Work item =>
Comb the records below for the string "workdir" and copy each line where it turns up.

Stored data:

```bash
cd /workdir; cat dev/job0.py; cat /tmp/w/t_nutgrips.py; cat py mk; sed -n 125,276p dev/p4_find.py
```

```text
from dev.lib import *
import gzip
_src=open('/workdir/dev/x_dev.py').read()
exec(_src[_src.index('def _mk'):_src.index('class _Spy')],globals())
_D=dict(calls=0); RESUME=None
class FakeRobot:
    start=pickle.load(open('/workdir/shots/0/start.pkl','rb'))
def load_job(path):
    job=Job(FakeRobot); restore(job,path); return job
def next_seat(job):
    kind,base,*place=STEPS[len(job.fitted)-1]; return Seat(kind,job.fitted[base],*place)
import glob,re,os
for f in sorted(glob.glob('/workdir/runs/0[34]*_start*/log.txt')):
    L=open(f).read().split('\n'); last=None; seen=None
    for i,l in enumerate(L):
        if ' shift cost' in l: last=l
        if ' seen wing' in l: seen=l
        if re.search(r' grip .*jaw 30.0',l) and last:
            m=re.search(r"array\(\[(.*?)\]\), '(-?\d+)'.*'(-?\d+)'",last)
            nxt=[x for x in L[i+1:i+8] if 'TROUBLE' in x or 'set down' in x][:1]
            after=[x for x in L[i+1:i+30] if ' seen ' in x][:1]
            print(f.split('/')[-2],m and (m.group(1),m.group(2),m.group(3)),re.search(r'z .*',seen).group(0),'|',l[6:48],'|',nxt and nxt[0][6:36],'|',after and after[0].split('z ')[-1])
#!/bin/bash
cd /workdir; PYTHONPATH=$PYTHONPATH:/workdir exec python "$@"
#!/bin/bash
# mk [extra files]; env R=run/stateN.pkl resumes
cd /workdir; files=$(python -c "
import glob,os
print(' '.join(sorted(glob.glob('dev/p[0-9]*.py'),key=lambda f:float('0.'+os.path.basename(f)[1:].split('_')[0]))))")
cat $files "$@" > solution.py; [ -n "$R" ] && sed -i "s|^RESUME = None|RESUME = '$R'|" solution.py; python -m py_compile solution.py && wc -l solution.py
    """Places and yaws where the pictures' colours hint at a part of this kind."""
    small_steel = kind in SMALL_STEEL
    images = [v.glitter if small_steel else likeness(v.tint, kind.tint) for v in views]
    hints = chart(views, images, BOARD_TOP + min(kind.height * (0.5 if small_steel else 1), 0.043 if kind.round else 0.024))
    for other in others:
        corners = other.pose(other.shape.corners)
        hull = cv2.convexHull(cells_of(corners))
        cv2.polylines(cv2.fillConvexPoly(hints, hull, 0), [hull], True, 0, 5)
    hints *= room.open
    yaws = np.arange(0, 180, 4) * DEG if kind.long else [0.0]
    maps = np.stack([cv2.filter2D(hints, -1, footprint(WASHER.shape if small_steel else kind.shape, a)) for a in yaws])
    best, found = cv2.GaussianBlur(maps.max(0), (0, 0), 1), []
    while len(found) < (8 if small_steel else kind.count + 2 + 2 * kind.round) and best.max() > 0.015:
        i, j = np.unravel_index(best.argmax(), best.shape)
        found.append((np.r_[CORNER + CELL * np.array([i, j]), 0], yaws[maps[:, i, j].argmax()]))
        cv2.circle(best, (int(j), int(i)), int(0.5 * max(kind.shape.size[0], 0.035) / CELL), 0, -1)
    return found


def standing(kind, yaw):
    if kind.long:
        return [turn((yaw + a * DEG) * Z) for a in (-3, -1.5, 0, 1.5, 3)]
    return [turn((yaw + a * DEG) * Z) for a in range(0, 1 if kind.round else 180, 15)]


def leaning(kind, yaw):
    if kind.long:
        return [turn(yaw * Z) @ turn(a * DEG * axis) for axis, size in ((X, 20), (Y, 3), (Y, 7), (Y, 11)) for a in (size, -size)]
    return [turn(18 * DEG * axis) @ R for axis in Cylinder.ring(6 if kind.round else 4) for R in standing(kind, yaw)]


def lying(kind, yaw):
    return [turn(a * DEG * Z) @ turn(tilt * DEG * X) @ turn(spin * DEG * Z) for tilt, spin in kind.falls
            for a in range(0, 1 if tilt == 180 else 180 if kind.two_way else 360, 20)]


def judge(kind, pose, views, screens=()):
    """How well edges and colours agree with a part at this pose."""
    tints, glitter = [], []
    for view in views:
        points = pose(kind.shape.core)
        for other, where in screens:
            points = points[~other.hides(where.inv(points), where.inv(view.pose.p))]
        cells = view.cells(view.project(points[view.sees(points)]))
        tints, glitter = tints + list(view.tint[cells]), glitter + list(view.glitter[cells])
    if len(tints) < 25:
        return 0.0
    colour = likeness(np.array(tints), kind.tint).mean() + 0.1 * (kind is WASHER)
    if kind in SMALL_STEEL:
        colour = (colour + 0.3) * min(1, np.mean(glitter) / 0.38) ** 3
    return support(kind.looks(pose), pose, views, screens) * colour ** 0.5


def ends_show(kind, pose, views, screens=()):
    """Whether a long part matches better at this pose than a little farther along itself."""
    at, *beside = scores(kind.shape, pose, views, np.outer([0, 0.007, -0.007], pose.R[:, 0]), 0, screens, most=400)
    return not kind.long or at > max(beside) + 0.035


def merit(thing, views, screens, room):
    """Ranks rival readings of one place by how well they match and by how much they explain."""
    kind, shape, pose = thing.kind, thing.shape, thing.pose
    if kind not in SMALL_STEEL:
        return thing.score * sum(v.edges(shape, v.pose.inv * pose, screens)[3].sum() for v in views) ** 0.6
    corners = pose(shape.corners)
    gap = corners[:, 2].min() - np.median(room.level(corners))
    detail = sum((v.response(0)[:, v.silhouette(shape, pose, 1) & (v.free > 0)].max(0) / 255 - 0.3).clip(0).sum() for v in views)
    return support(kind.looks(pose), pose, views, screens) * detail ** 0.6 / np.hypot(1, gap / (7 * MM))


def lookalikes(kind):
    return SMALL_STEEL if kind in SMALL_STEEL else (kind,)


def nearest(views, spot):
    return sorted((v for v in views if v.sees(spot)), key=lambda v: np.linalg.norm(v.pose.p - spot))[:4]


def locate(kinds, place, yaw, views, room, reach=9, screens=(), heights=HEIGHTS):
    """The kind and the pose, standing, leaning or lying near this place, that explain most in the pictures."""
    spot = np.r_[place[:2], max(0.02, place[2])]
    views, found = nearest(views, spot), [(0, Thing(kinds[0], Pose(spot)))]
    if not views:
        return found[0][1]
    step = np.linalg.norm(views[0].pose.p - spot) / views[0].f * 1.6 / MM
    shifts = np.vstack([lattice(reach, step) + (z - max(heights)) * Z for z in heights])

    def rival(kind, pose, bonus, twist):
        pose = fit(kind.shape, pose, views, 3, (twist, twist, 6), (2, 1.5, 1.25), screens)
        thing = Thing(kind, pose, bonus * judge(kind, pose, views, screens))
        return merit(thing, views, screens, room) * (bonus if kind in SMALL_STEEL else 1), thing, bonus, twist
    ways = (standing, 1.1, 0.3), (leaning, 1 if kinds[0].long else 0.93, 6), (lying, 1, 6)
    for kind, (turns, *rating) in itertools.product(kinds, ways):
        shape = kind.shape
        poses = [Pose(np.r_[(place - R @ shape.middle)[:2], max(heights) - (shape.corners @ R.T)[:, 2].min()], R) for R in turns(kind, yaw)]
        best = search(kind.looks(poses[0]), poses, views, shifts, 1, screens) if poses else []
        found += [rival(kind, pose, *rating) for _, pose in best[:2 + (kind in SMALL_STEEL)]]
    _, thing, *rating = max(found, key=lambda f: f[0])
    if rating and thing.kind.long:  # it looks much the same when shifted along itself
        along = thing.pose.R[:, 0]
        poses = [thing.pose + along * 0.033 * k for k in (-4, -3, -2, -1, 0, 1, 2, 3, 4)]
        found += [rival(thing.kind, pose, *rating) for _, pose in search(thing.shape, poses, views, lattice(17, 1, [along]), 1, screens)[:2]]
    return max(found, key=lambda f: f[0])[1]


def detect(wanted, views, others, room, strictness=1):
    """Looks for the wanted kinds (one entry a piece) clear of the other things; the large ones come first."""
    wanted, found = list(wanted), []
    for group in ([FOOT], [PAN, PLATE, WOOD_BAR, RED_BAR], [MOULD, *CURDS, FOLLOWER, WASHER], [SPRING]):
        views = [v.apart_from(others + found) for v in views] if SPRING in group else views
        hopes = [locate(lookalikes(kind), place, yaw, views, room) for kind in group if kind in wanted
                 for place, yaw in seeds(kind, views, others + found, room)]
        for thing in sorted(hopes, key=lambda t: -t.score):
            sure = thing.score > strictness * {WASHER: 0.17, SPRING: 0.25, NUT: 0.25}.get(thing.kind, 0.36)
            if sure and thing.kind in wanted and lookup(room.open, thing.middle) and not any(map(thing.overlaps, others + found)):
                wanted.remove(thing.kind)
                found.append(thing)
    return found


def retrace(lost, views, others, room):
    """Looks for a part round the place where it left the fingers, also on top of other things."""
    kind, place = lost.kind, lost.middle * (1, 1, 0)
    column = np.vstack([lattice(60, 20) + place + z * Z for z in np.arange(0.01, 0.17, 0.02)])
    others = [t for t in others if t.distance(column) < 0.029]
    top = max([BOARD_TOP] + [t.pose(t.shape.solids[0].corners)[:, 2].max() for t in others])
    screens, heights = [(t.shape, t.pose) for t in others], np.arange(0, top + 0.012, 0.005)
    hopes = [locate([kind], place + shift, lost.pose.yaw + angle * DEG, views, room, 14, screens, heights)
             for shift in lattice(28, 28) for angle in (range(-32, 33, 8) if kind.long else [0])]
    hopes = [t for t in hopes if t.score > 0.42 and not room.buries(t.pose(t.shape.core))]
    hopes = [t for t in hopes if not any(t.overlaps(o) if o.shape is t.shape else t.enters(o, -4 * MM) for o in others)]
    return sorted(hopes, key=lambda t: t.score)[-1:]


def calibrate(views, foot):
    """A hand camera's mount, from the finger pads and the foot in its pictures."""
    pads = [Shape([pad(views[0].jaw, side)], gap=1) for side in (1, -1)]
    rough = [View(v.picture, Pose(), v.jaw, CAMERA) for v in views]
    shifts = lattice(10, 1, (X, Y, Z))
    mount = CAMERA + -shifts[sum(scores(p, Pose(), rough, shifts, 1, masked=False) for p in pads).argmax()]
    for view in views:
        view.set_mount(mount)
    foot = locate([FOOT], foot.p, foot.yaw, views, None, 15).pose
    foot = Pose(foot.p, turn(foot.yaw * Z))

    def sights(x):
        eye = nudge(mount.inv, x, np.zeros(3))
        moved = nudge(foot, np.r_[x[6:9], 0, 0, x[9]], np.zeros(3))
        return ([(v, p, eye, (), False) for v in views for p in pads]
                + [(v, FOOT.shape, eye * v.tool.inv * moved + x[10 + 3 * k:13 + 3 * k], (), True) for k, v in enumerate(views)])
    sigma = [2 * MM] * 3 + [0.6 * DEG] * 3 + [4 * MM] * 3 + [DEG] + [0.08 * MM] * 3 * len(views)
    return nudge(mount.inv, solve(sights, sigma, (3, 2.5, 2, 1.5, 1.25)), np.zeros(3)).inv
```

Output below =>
cd /workdir; cat dev/job0.py; cat /tmp/w/t_nutgrips.py; cat py mk; sed -n 125,276p dev/p4_find.py
_src=open('/workdir/dev/x_dev.py').read()
    start=pickle.load(open('/workdir/shots/0/start.pkl','rb'))
for f in sorted(glob.glob('/workdir/runs/0[34]*_start*/log.txt')):
cd /workdir; PYTHONPATH=$PYTHONPATH:/workdir exec python "$@"
cd /workdir; files=$(python -c "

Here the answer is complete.